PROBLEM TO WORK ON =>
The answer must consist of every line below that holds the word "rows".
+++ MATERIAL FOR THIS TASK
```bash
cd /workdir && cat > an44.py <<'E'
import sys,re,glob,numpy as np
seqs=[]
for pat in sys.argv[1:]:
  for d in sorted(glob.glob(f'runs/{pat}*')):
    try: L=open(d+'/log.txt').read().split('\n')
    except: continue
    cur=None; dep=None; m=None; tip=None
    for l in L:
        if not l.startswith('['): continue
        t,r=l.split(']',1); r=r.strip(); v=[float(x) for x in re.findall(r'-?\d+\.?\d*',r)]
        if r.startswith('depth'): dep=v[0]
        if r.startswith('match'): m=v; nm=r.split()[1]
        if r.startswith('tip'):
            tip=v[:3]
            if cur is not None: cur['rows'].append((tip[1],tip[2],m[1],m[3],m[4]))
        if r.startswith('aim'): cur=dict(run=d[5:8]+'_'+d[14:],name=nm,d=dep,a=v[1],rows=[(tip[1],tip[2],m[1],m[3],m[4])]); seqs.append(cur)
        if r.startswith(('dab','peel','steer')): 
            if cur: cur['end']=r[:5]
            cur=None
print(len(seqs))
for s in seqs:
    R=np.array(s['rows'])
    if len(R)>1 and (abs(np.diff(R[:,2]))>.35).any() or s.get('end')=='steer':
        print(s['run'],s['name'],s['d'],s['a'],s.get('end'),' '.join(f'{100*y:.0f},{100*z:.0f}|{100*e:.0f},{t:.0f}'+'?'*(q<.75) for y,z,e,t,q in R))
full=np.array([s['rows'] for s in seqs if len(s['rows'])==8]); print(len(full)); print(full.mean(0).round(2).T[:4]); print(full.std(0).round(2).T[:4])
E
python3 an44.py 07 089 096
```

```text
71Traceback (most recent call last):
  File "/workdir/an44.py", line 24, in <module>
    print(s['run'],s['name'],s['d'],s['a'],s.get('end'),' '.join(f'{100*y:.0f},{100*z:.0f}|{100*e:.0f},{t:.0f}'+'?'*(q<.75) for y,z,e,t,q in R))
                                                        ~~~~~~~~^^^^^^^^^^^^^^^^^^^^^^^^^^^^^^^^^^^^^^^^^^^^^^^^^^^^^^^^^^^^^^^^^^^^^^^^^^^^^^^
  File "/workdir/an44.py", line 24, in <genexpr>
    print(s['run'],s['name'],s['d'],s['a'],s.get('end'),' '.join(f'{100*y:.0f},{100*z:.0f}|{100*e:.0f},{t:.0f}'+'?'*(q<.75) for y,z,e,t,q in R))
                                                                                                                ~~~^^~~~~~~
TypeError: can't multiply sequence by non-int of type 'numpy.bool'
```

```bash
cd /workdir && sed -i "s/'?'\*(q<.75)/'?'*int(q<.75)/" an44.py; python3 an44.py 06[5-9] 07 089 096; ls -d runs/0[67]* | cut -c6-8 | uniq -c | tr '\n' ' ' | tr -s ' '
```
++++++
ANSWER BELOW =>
            if cur is not None: cur['rows'].append((tip[1],tip[2],m[1],m[3],m[4]))
        if r.startswith('aim'): cur=dict(run=d[5:8]+'_'+d[14:],name=nm,d=dep,a=v[1],rows=[(tip[1],tip[2],m[1],m[3],m[4])]); seqs.append(cur)
    R=np.array(s['rows'])
full=np.array([s['rows'] for s in seqs if len(s['rows'])==8]); print(len(full)); print(full.mean(0).round(2).T[:4]); print(full.std(0).round(2).T[:4])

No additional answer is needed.